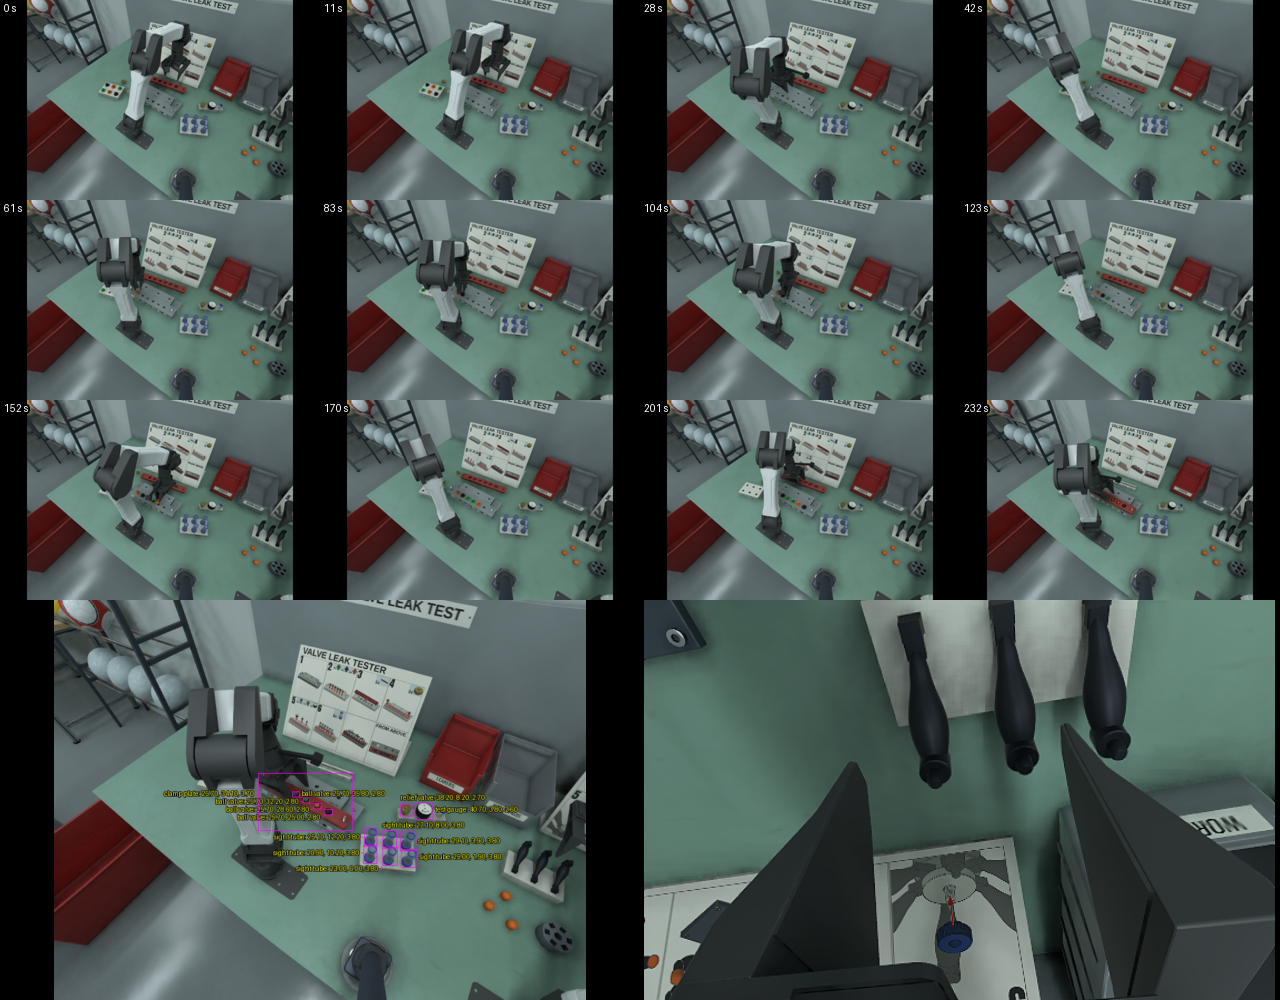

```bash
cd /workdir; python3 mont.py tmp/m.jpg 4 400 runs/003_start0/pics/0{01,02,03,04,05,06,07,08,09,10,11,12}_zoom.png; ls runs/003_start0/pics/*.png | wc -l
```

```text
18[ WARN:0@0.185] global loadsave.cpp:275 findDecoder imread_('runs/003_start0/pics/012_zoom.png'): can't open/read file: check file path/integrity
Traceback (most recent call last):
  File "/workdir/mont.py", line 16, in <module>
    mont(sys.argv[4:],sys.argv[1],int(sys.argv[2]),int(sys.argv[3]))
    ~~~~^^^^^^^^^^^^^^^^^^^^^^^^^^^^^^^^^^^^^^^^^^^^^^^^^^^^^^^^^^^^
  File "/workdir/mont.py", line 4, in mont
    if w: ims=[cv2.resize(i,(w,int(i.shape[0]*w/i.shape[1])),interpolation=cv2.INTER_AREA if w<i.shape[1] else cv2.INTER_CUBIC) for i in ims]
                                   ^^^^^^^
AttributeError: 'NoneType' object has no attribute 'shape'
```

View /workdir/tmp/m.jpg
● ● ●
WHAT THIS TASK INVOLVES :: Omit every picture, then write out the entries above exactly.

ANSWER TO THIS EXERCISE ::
```bash
cd /workdir; python3 mont.py tmp/m.jpg 4 400 runs/003_start0/pics/0{01,02,03,04,05,06,07,08,09,10,11,12}_zoom.png; ls runs/003_start0/pics/*.png | wc -l
```

```text
18[ WARN:0@0.185] global loadsave.cpp:275 findDecoder imread_('runs/003_start0/pics/012_zoom.png'): can't open/read file: check file path/integrity
Traceback (most recent call last):
  File "/workdir/mont.py", line 16, in <module>
    mont(sys.argv[4:],sys.argv[1],int(sys.argv[2]),int(sys.argv[3]))
    ~~~~^^^^^^^^^^^^^^^^^^^^^^^^^^^^^^^^^^^^^^^^^^^^^^^^^^^^^^^^^^^^
  File "/workdir/mont.py", line 4, in mont
    if w: ims=[cv2.resize(i,(w,int(i.shape[0]*w/i.shape[1])),interpolation=cv2.INTER_AREA if w<i.shape[1] else cv2.INTER_CUBIC) for i in ims]
                                   ^^^^^^^
AttributeError: 'NoneType' object has no attribute 'shape'
```

View /workdir/tmp/m.jpg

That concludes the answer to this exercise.